Das und noch viel mehr erfuhr man in Richters sehr lebendig und anschaulich gestaltetem Vortrag. Die Autorin kann aus dem Vollen schöpfen, denn Marbach verfügt über eine der weltweit bedeutendsten Rilke-Sammlungen, die 2022 mit dem Erwerb des Rilke-Archivs Gernsbach um viele bisher unbekannte Materialien ergänzt werden konnte. Dadurch ergeben sich auch neue Gewichtungen verschiedener Werkphasen oder überhaupt neue Einsichten zu Leben und Werk. Das Bild des einsamen und unpolitischen, nur dem Höchsten verpflichteten Dichter-Sehers, das Rilke selbst und viele seiner Anhänger gepflegt haben, kann so nicht mehr aufrechterhalten werden.
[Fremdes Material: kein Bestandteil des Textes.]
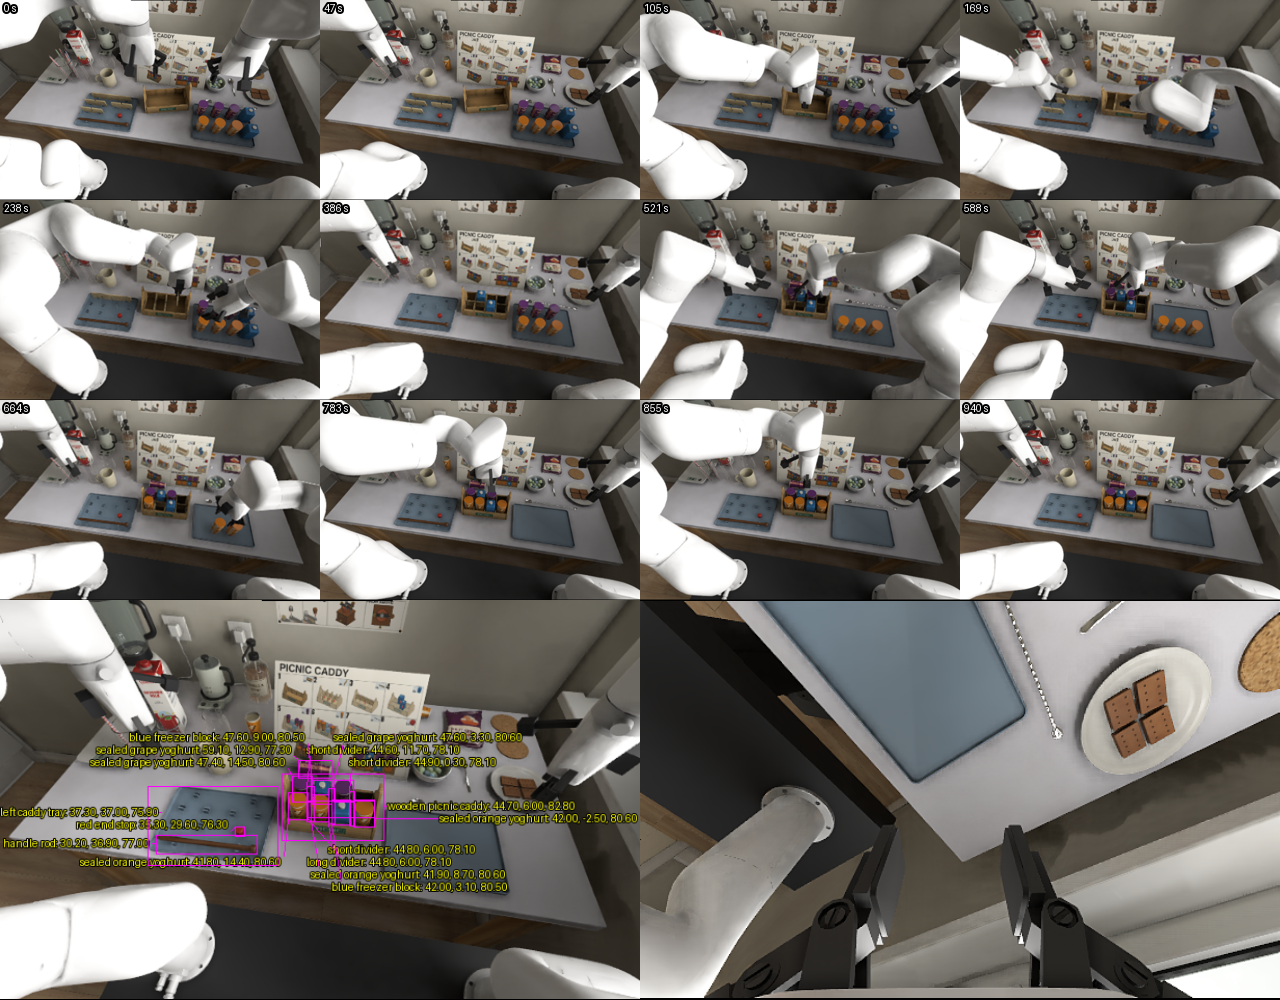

Einen Schwerpunkt widmete Richter Rilkes Kindheit und Jugend im mehrsprachigen Prag, diesem „verschlossenen Schmelztiegel zwischen Ost und West“. Sie rehabilitierte die sonst verteufelte Mutter, die ihren Sohn gegen den Willen des Vaters zur Dichtung geführt hat, und beleuchtete die Rolle der „Wahlmütter“ in seinem Leben, berichtete über die erstaunliche Tatsache, dass der junge Rilke sich vor allem in tschechischen Dichterkreisen bewegt hat und mit seinen frühen Prag-Erzählungen, die surrealistische Züge aufweisen, die Grundlage für das spätere Wirken des Prager Kreises mit Kafka, Werfel, Brod etc. gelegt hat. „Kein Kafka ohne Rilke“ war eine der Einsichten dieses Abends. Dass er den tschechischen Reformator Jan Hus zu seinem Vorbild gemacht hat, erstaunt ebenso wie die Tatsache, dass er ein eifriger Zeichner war, der eigentlich mit Bildergeschichten begonnen hat.

Ins „Offene“ (ein Begriff, den Richter zentral für ihre Deutung verwendet) ging es dann mit den Stationen Worpswede, Paris (als Sekretär bei Rodin) und vielen anderen. Rilke war ja weitgereist und hat auch viele Postkarten verschickt, was man bisher nicht wusste. Offen war er auch in Sachen Geschlechtsidentität: Seine femininen Züge wurden von „virilen“ Zeitgenossen wie Karl Kraus oder Gottfried Benn heftig verspottet. Richter ist Rilke gegenüber nicht unkritisch: Auch wenn er bei sich weibliche Züge pflegte, war er höchst erbost, wenn seine Tochter Ruth sich wie ein Junge benehmen wollte. Immer wieder mit Bezügen zu Texten entstand so ein sehr facettenreiches Bild des Dichters, nicht frei von Widersprüchen.

Die vielfältigen Fakten und Bezüge, die Richter aufdeckte, wurden im Gespräch mit Philipp Schöbi unter reger Publikumsbeteiligung noch vertieft.